Saturday, March 18, 2000


Interest in news
is flourishing
-- online

NOBODY likes to face extinction. But it is even harder to face when an obvious route to survival is overlooked or misunderstood. In Gerry Keir's March 11 article "No news," he opined that not only is the Star-Bulletin doomed, but also, apparently, news as we know it.

He cited oft-mentioned figures about the decline of newspaper circulation, and tossed in similarly dreary figures concerning network news shows. I won't dispute those numbers, or even their interpretation by Keir, who has a long and distinguished resume in print journalism.

But print journalism, and even broadcast journalism, are no longer the only game in town, or the world.

Yes, we're open When Keir did mention the Internet, he tossed it off in a single paragraph, noting that only a few news organizations can be found among the top 25 Web sites. News, it seems, is doomed even on the Internet. Same story, different medium.

Again, I won't dispute his figures. But I disagree with his interpretation. Because the Internet is far more than a news-and-entertainment delivery system.
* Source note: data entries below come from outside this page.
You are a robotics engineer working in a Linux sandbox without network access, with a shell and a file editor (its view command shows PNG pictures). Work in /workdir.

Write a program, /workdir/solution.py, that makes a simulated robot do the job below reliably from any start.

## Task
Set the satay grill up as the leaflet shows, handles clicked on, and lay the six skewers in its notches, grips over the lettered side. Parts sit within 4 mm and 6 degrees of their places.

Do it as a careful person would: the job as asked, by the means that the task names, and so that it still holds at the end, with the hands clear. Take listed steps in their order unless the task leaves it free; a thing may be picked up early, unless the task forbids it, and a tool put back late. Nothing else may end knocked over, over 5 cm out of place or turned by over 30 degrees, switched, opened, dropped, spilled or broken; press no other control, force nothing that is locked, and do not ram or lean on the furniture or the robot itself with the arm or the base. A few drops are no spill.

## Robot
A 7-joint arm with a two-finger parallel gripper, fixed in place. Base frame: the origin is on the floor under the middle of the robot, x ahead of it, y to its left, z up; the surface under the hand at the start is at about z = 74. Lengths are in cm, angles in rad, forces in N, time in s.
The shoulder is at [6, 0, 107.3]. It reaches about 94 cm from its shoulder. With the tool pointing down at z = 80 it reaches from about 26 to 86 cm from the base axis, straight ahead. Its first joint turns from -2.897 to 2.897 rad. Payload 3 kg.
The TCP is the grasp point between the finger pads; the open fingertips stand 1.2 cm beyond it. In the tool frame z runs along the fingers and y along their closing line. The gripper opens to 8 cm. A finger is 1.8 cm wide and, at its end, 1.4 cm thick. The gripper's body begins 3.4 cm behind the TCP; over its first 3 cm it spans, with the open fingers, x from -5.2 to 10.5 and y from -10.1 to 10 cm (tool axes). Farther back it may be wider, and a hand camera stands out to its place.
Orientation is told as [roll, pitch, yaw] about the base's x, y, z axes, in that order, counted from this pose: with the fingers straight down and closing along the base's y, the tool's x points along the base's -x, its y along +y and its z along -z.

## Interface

Overused as the "information superhighway" analogy is, one of the best ways to look at the Internet is indeed as a road system.You and I may use the roads to go and get a newspaper, but most people on the roads at any one time are doing other things: shopping, going to the bank, going to visit a friend, going to work. This was true even in the days when newspapers were the only source of news.

Look at what people do on the Internet: shop, bank, chat with friends, even go to work. As with the roads, most people are NOT going to get news.

Against this background, it should surprise no one if CNN.com and other news sites are not the most-trodden on the Web, or even if their slice of the overall 'Net pie is decreasing. The pie itself is growing rapidly, both in size and diversity.

But perhaps what matters most is this: When wired readers want to know what's going on, Web sites of respected news organizations like CNN.com are high on the list.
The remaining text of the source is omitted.